2. In het geval, bedoeld in het eerste lid, dient de officier van justitie,
wanneer van het verzuim is gebleken na het tijdstip waarop de terbeschikkingstelling
door tijdsverloop is geëindigd, naast de vordering tot verlenging van
de terbeschikkingstelling, onverwijld een vordering tot voorlopige voortzetting
van de terbeschikkingstelling in bij de rechter-commissaris. De artikelen
40 en 509k, tweede lid, zijn van overeenkomstige toepassing. In afwachting
van de beslissing op de vordering tot voorlopige voortzetting van de terbeschikkingstelling
wordt de ter beschikking gestelde niet in vrijheid gesteld.

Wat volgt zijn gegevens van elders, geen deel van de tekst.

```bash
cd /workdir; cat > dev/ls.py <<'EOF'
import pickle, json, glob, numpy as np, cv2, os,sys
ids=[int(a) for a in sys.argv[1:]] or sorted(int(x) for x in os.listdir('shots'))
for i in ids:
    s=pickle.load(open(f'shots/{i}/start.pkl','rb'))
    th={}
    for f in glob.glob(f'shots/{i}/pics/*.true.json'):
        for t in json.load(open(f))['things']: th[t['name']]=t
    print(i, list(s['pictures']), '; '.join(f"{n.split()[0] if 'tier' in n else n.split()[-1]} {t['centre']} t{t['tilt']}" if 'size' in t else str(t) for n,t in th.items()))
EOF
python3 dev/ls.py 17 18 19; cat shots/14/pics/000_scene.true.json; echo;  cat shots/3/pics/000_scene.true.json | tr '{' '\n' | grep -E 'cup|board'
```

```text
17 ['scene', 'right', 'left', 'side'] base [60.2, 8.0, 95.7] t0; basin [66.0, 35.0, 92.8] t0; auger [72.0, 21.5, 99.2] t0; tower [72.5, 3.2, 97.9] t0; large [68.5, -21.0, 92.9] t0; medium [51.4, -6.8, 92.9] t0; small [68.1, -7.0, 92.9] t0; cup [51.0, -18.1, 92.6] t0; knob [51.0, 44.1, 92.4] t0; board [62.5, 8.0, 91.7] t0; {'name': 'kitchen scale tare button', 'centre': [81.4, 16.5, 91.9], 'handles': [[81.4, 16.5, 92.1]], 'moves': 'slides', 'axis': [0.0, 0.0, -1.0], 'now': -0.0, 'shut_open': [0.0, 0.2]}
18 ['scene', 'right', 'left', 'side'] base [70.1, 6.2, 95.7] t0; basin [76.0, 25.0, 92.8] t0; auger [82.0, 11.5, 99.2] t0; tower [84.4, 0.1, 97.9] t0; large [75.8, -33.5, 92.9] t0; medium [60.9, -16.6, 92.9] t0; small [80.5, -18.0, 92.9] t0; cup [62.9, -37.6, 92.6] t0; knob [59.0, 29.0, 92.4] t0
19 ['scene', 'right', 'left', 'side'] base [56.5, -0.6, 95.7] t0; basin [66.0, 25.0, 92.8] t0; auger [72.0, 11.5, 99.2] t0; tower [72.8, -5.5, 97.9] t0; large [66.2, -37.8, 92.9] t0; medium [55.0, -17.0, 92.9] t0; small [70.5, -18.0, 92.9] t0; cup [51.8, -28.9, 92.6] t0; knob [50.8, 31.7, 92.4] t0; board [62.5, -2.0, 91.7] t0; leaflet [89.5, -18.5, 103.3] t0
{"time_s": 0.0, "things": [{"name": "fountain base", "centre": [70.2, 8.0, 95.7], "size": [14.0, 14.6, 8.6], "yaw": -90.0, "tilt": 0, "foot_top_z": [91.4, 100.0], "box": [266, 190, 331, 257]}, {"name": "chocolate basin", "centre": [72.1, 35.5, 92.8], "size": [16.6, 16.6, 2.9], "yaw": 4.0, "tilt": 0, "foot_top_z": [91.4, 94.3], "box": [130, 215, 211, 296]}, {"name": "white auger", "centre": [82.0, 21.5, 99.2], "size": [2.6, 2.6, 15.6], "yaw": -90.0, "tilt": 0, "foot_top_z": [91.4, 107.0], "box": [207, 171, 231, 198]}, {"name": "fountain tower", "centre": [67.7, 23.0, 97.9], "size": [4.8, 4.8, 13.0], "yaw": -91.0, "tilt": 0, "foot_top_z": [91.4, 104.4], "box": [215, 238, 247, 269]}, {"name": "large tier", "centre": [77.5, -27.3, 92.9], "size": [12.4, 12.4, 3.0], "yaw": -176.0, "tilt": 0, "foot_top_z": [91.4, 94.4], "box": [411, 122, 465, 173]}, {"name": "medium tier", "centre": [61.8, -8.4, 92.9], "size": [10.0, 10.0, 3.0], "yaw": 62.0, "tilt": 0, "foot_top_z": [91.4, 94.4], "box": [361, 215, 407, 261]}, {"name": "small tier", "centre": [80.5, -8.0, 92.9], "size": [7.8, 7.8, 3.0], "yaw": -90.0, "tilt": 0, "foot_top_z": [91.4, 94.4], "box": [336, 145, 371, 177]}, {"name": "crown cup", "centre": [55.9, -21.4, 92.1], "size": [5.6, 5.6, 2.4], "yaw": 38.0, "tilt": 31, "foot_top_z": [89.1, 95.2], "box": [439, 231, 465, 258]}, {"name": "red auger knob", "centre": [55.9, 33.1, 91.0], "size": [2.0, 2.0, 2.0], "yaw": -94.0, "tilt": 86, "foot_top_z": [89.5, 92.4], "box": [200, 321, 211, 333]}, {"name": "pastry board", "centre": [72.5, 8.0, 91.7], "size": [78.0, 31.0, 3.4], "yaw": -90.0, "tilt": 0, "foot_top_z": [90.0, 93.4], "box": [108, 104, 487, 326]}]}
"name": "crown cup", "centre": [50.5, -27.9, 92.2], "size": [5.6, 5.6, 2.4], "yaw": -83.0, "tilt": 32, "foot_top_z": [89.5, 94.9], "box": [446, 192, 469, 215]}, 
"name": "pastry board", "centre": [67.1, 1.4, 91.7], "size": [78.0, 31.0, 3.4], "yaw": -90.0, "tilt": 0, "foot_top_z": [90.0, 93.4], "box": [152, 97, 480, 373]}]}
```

3. De rechter-commissaris beslist binnen drie maal vierentwintig uur na
de indiening van de vordering tot voorlopige voortzetting van de terbeschikkingstelling.
De ter beschikking gestelde wordt zo mogelijk door de rechter-commissaris
gehoord.
4. Een bevel van de rechter-commissaris tot voorlopige voortzetting van
de terbeschikkingstelling is dadelijk uitvoerbaar.
5. De beslissing van de rechter-commissaris wordt onverwijld schriftelijk
medegedeeld aan de ter beschikking gestelde.
ARTIKEL II
Aan artikel 77t, eerste lid, van het Wetboek van Strafrecht wordt de volgende
zin toegevoegd:
Artikel 509oa van het Wetboek van Strafvordering is van overeenkomstige
toepassing.
ARTIKEL III
De artikelen van deze wet treden in werking op een bij koninklijk besluit
te bepalen tijdstip dat voor de verschillende artikelen verschillend kan worden
vastgesteld.
Lasten en bevelen dat deze in het Staatsblad zal worden geplaatst en dat
alle ministeries, autoriteiten, colleges en ambtenaren wie zulks aangaat,
aan de nauwkeurige uitvoering de hand zullen houden.